For several years now, the bills paid by NJAW’s 2.8 million customers have been rising. One big reason for that has been the corporate utility’s aggressive acquisitions strategy. NJAW purchases have included municipal systems in Haddonfield, Salem, Egg Harbor City, Bound Brook, Somerville, Long Hill, Manalapan, and South Orange, as well as private systems like Shorelands Water.

Many government and corporate drinking water systems buy water supply in bulk or “wholesale” from other systems. Government utilities buy water from one another; corporate systems do, too. Some contracts involve a government utility and a corporate utility. Customers of about 50 NJ municipal systems that buy water from NJAW may not realize that indirectly they are NJAW customers.

When a system is sold, the price paid for it has two components — “book value”(original cost less depreciation) and “acquisition premium.” For decades, a New Jersey investor-owned utility that purchased a system could expect to recover the “book value” in rates charged to customers. It would be permitted to recover the acquisition premium only if the system being purchased was “distressed” or if the acquisition provided tangible benefits to existing customers. The policy was supported by a court precedent from a case involving Elizabethtown Water.

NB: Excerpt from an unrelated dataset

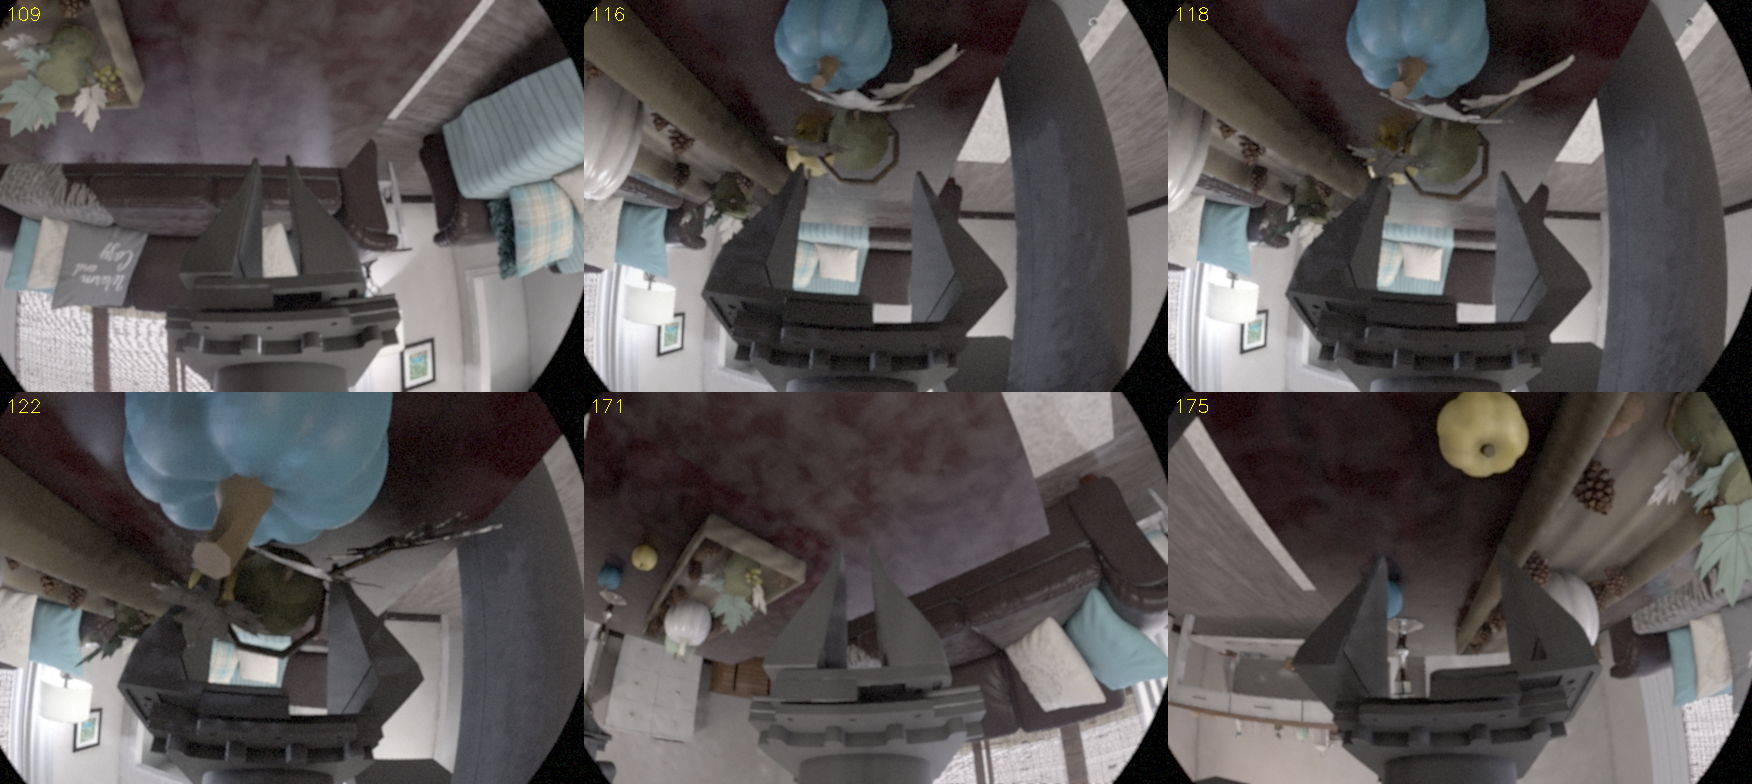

In 2015, a law known by the acronym WIPA, passed with the help of NJAW lobbying, modified the long-upheld approach. WIPA limited New Jersey Board of Public Utilities (NJBPU) discretion over acquisition premium cost recovery. Under certain conditions, WIPA permits recovery of the full purchase price, effectively weakening the NJBPU regulatory authority in this regard. NJAW’s subsequent purchases of Salem and Egg Harbor City were completed under WIPA. The corporation’s other system purchases were subject to the older pre-WIPA, NJBPU policy limiting how much of the acquisition premium could be folded into rates. That includes purchases of the Borough of Haddonfield water and sewer systems for $28.5 million and of Shorelands Water for an undisclosed amount.

NJAW requests rate increases about every two years, and it may also impose any number of surcharges in between. In 2017, NJAW requested a $129.3 million rate increase or an average of 17.54 percent above existing rates. The corporation asked the NJBPU to allow it to recover full acquisition costs for the purchases of Shorelands and Haddonfield in its rate base. NJAW had paid $26.7 million above book value for Shorelands and $1.7 million above book value for Haddonfield, so this amounted to about $28.4 million or 21 percent of the rate increase request. To justify the request, NJAW did not argue that the two systems were distressed. The utility argued that buying Haddonfield and Shorelands provided tangible benefits to their existing New Jersey customers in that it enabled NJAW to avoid certain costs that would otherwise have been incurred and passed on to customers. The NJBPU denied the full-recovery request. It allowed NJAW to fold into rates amounts equivalent to book value of the two systems but said NJAW could not recover the acquisition premiums. The NJBPU said the avoided costs were “speculative” and did not amount to specific, tangible benefits to the customers. The NJBPU permitted NJAW to implement an interim rate increase of 12.32 percent that did not include the Haddonfield/Shorelands acquisition premiums.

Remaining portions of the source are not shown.